Ma c’è di più. Anche l’approvazione della nuova norma sulle pratiche sleali ha posto un elemento di conflittualità tra fornitori e clienti: rispetto al precedente testo sono venuti meno i parametri scritti che esplicitano che i salumi sono tra i prodotti soggetti a pagamento breve a 30 giorni (di fatto 60 con la logica del fine mese), sostituendo tale elencazione di prodotti con una più generica previsione sulla deperibilità. Questo ha spinto gli operatori acquirenti a considerare ammissibile passare i salumi ad un pagamento a 60 giorni (dunque 90) senza che nulla sia mutato nei prodotti: si tratta degli stessi salumi, confezionati e prodotti nello stesso modo di sempre.

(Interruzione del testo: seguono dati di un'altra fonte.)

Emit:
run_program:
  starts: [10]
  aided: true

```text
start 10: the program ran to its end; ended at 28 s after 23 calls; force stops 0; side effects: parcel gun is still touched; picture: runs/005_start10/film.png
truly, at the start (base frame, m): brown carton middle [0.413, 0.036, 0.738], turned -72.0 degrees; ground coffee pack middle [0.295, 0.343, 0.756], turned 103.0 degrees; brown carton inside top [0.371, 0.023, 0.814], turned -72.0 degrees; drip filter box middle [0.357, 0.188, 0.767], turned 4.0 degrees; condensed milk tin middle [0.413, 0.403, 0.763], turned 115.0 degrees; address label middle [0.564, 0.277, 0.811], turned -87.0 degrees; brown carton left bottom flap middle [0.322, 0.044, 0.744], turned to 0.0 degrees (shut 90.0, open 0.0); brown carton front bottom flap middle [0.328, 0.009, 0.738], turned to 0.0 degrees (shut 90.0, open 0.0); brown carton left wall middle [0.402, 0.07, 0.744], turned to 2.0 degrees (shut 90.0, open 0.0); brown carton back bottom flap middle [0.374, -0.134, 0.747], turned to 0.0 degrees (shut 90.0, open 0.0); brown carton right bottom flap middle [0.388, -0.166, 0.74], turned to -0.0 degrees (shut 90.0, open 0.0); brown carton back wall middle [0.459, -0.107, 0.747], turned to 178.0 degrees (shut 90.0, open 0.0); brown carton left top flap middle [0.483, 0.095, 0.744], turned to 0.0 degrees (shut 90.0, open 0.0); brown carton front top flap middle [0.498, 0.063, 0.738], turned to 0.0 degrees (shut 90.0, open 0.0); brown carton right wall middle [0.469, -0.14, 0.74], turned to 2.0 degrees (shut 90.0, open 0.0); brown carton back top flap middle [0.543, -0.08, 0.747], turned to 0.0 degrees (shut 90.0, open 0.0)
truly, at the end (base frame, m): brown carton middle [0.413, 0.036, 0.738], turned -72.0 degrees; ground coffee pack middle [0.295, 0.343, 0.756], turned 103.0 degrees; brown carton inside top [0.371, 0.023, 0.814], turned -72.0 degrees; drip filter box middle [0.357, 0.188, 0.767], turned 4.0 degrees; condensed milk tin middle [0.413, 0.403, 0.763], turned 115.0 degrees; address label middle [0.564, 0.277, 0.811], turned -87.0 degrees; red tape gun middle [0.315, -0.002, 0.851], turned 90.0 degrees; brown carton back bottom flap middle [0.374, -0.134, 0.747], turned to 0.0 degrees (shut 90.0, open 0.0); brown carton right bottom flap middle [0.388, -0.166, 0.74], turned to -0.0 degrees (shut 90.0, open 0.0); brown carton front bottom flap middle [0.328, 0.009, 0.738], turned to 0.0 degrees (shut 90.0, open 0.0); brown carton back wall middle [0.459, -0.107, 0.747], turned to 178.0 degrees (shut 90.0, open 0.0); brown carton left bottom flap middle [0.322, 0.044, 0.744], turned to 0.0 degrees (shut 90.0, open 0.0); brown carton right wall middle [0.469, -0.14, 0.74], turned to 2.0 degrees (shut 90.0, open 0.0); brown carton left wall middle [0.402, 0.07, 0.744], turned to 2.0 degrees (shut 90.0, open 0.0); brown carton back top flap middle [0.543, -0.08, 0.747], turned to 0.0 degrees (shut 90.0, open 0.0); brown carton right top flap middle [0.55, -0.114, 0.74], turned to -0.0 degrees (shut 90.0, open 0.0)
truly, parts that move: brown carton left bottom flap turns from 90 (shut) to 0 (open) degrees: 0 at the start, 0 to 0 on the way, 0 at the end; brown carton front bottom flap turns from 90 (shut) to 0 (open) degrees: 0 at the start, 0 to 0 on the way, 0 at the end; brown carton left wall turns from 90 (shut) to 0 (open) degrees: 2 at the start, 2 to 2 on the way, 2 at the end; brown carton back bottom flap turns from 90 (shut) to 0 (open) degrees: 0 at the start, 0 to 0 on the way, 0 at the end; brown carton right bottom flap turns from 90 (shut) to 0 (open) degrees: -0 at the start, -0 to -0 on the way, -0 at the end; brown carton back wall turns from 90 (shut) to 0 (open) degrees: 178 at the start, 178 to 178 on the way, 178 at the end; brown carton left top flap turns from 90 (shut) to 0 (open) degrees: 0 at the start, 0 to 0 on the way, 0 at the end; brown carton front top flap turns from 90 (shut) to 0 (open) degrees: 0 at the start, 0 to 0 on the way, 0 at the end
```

“Questa ulteriore richiesta non è accettabile: non possiamo ammettere che ciò che è stato considerato pratica sleale per oltre 10 anni (pagare i salumi a più di 30 giorni) diventi la normalità. Non possiamo permetterci come salumifici né possiamo permetterlo per la filiera: macelli e allevatori vengono pagati entro 30 giorni, a volte meno, serve mantenere liquidità in filiera. Occorre sederci al tavolo di filiera con i nostri partner subito, non possiamo tollerare oltre le accuse ingiustificate che vengono mosse in maniera insensata alle aziende di macellazione e ai salumifici. È indispensabile e non più rinviabile che tutti gli operatori si confrontino in una sede istituzionale, non per puntarsi contro il dito in modo assolutamente sterile e inutile, ma piuttosto per definire interventi, proposte condivise, tempi e modi della loro attuazione col supporto mai venuto meno del dicastero agroalimentare e di tutto il governo” – ha ribadito il Presidente di Assica.
C’è la consapevolezza che nessuno possegga la formula magica per risolvere tutti i problemi, ma parlarne e affrontarli deve essere fatto con maturità e urgenza da parte di tutti. Alcune proposte sono già state formulate e altre possono essere poste sul tavolo per iniziare a dotare la filiera di strumenti adeguati: aiuti alla riduzione del costo di produzione dei mangimi devono essere accompagnati da una generalizzata riduzione estesa degli oneri energetici per disinnescare la spirale inflattiva. Interventi sui prezzi di cessione per un loro adeguamento al rialzo devono essere fatti, ma altrettanto bisogna che il governo allenti la pressione sul portafoglio del consumatore riducendo l’IVA come indicato dall’Unione Europea e anche gli altri oneri che gravano sul bilancio familiare il più possibile. Molto può essere fatto, infine, anche intervenendo ove possibile a riduzione degli oneri doganali di import/export per favorire una più semplice movimentazione degli scarsi fattori di produzione di cui il nostro Paese è strutturalmente deficitario. Nel mentre si attuino politiche di aumento della capacità produttiva agricola; politiche che richiedono inevitabilmente diversi mesi, connessi ai ritmi naturali di coltivazione; mesi che non possono però trascorrere privi di azioni immediate per salvaguardare la filiera.